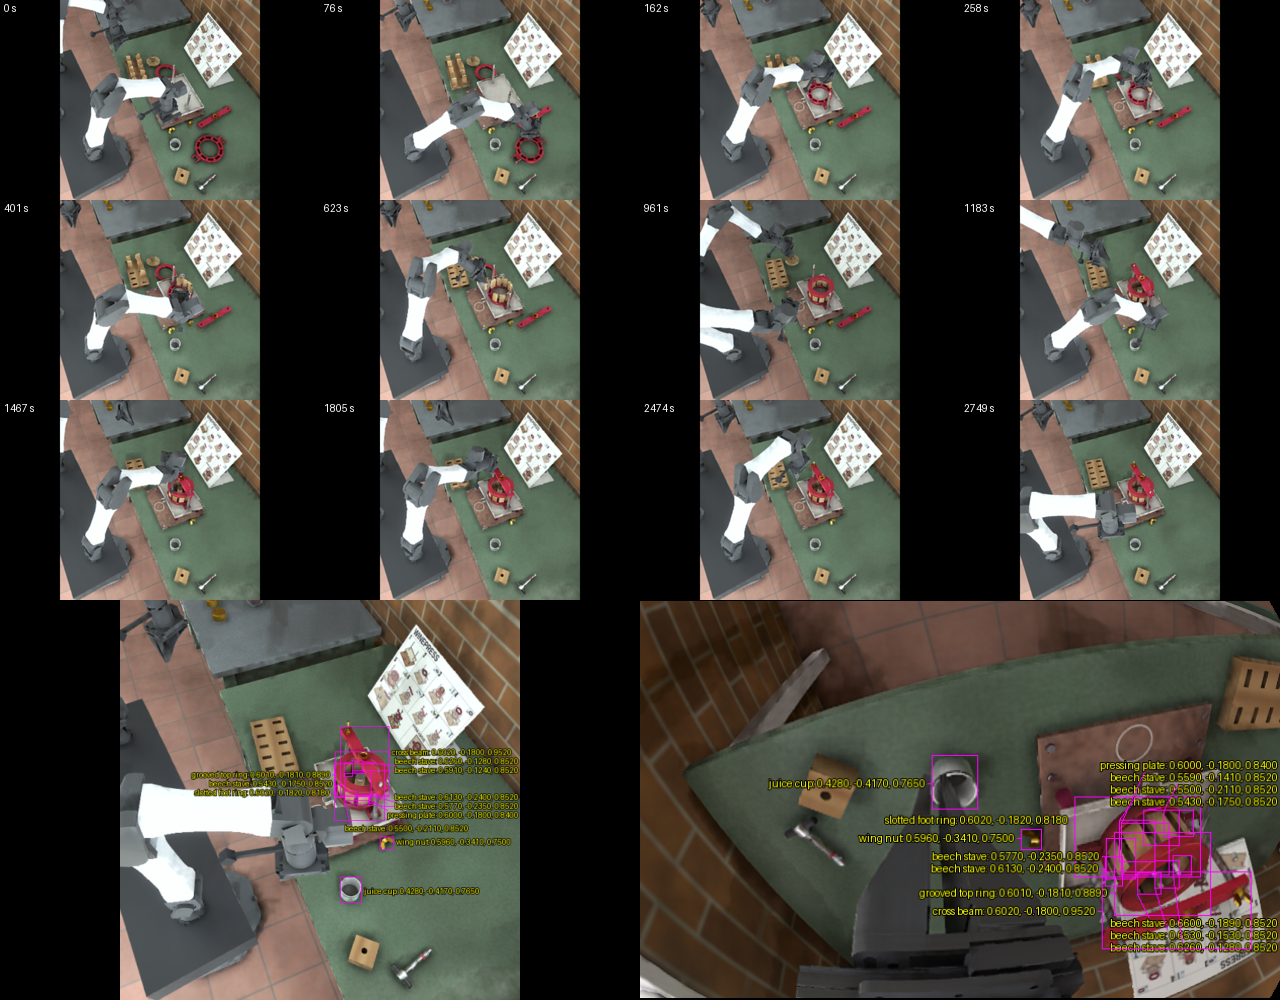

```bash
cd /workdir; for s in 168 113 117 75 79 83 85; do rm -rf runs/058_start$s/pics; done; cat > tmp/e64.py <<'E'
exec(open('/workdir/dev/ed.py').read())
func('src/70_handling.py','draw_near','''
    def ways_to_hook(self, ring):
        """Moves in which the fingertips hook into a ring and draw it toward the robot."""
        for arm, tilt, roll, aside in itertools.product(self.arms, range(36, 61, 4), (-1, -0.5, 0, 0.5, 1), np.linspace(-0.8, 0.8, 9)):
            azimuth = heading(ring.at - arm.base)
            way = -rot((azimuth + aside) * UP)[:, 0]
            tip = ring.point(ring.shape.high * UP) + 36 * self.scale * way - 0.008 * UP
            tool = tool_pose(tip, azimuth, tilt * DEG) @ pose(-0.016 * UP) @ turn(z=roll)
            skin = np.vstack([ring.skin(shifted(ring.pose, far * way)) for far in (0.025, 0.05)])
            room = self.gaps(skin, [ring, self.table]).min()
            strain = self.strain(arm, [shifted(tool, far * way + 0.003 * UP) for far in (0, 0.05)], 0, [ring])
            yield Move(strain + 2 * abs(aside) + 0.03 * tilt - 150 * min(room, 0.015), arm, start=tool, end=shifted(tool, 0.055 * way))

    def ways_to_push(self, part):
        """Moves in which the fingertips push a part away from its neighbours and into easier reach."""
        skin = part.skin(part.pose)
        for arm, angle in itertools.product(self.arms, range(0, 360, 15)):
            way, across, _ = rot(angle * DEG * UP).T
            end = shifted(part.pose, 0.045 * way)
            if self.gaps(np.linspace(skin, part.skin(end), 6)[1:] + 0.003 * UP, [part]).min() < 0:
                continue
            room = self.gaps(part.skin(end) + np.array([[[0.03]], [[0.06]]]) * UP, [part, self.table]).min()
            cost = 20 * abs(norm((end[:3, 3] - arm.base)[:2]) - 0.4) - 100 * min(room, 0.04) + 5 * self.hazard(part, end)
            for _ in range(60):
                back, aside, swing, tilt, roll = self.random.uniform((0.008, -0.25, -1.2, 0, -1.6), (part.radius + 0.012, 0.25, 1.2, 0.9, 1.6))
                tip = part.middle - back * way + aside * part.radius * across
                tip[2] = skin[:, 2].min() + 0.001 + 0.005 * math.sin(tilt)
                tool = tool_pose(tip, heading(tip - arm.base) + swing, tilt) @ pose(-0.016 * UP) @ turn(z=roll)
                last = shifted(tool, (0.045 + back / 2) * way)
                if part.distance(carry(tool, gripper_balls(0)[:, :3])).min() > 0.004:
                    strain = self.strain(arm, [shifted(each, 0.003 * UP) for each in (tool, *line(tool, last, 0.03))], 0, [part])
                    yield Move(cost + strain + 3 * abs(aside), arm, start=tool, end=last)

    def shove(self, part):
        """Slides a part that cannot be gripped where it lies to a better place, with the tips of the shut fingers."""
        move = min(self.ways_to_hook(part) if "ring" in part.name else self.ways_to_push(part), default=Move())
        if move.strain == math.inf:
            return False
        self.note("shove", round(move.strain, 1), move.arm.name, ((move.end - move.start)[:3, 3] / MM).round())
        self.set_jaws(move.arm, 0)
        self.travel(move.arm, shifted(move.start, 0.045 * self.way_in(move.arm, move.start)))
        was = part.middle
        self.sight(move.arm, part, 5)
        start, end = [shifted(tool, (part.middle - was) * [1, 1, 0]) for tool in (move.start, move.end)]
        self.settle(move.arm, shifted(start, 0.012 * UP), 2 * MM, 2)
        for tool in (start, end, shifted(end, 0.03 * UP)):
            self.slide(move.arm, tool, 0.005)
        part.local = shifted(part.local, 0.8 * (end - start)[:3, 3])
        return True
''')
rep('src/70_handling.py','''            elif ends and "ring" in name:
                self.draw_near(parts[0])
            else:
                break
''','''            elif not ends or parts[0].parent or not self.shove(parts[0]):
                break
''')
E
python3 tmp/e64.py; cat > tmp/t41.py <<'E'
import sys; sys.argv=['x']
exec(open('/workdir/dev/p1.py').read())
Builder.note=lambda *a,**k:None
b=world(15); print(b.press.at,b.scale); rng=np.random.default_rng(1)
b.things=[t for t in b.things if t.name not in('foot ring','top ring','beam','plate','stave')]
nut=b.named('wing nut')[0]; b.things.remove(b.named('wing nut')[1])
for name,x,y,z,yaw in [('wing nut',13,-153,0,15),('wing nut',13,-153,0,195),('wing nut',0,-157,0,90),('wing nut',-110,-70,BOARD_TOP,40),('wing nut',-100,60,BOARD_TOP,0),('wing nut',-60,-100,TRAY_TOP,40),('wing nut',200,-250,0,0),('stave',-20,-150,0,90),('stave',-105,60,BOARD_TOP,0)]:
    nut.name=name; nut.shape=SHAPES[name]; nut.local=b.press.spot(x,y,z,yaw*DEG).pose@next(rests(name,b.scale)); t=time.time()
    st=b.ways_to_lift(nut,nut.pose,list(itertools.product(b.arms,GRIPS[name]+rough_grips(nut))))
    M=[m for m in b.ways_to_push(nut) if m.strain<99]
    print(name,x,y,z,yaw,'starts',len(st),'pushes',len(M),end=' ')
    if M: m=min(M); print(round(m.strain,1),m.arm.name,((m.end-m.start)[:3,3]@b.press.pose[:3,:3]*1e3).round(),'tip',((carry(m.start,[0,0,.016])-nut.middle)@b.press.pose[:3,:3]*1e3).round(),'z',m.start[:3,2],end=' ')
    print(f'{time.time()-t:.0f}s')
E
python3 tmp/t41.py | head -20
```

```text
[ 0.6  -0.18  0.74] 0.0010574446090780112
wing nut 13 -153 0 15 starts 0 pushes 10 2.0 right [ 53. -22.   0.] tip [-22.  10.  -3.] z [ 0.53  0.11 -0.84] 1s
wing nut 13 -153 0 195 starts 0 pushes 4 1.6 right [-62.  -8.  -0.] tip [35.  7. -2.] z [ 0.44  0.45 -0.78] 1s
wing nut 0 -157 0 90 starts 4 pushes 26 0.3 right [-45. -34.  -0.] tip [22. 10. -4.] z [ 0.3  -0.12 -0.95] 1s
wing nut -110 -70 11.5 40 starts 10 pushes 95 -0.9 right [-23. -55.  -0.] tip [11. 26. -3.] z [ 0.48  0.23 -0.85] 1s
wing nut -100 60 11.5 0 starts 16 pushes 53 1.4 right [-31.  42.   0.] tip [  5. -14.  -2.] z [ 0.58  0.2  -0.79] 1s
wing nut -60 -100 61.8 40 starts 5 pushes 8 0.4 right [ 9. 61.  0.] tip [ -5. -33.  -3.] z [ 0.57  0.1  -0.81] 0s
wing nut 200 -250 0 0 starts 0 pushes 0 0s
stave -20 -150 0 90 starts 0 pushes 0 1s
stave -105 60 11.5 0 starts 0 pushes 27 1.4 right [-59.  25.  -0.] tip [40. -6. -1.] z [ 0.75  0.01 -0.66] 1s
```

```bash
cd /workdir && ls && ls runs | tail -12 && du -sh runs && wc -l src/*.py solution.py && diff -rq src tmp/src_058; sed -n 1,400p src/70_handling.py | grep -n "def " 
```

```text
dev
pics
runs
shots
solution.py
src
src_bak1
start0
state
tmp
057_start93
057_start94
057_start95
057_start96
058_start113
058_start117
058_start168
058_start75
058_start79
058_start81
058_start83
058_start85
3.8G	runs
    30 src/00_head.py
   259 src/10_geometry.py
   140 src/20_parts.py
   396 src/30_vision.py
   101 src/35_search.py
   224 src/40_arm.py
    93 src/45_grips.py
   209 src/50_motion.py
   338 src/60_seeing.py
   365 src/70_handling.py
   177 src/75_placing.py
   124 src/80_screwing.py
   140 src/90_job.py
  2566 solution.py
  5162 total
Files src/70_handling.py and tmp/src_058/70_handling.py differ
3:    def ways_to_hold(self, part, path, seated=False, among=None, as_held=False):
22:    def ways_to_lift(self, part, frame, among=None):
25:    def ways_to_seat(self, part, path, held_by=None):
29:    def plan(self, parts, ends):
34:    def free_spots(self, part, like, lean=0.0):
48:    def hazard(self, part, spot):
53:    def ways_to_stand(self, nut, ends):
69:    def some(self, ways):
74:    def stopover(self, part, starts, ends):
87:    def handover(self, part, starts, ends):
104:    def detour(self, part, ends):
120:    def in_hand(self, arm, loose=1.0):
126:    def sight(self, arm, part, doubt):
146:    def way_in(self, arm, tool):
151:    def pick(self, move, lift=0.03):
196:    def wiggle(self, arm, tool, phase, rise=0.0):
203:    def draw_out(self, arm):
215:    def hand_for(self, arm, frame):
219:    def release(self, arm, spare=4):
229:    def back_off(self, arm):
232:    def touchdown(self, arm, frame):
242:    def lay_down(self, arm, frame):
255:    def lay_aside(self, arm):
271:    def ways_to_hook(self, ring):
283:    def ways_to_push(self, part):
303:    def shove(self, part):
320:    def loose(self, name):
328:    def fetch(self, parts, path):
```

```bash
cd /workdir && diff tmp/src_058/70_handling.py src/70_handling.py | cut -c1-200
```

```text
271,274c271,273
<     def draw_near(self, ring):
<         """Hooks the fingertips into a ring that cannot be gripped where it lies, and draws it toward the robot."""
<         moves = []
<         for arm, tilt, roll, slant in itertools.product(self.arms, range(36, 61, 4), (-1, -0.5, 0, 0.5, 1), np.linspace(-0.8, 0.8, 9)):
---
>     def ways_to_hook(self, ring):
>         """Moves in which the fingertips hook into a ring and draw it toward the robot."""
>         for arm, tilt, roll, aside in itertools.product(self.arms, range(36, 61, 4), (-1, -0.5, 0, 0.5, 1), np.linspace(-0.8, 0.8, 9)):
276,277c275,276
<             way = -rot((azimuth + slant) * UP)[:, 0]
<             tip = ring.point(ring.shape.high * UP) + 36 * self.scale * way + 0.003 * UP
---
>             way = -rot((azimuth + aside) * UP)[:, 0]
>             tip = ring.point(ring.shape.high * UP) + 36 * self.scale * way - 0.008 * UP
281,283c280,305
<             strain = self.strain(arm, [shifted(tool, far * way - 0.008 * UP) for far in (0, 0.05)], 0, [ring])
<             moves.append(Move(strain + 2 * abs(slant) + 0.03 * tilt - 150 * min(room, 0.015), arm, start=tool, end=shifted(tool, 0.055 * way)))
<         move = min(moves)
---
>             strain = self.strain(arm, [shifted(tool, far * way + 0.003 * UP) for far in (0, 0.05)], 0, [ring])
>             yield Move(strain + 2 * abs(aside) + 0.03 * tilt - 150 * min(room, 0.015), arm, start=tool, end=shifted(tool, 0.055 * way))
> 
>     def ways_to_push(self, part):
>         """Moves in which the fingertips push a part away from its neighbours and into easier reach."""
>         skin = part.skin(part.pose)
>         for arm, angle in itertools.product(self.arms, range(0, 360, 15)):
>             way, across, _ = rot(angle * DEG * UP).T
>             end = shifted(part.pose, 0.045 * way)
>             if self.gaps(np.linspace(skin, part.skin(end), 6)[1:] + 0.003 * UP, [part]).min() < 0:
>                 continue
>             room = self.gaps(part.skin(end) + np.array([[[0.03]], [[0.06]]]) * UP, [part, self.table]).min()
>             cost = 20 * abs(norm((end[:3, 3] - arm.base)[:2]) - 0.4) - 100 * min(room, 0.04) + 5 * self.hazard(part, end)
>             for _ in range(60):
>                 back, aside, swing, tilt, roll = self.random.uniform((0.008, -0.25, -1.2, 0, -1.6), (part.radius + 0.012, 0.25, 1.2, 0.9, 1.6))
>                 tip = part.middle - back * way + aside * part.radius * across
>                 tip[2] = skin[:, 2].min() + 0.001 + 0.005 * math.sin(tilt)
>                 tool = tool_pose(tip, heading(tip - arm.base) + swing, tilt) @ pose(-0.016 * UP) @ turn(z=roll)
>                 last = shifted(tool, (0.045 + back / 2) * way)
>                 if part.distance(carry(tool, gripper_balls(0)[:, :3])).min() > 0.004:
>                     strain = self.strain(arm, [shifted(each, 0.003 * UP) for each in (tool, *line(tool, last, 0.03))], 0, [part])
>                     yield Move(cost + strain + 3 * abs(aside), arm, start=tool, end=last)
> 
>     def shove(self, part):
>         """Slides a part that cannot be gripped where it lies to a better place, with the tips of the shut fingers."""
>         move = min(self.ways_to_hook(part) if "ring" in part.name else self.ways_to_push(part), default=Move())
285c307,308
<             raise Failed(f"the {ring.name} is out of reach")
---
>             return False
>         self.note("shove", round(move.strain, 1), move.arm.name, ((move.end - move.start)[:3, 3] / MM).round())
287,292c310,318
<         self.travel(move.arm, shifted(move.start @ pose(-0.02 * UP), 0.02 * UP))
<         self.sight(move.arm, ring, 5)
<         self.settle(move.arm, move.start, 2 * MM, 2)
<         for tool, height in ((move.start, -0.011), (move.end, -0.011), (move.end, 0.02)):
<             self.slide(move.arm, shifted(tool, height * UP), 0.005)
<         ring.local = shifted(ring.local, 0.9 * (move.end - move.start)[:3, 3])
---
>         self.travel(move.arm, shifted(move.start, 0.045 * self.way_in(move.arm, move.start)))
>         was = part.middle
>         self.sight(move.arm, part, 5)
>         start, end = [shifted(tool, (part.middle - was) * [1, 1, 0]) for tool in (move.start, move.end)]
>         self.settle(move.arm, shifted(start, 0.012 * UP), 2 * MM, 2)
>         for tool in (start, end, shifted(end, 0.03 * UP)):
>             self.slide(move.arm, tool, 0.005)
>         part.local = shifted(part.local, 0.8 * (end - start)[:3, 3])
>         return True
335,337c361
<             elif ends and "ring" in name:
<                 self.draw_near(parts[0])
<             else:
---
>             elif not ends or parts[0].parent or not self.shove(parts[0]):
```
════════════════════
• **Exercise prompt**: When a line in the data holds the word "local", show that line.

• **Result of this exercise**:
        part.local = shifted(part.local, 0.8 * (end - start)[:3, 3])
    nut.name=name; nut.shape=SHAPES[name]; nut.local=b.press.spot(x,y,z,yaw*DEG).pose@next(rests(name,b.scale)); t=time.time()
<         ring.local = shifted(ring.local, 0.9 * (move.end - move.start)[:3, 3])
>         part.local = shifted(part.local, 0.8 * (end - start)[:3, 3])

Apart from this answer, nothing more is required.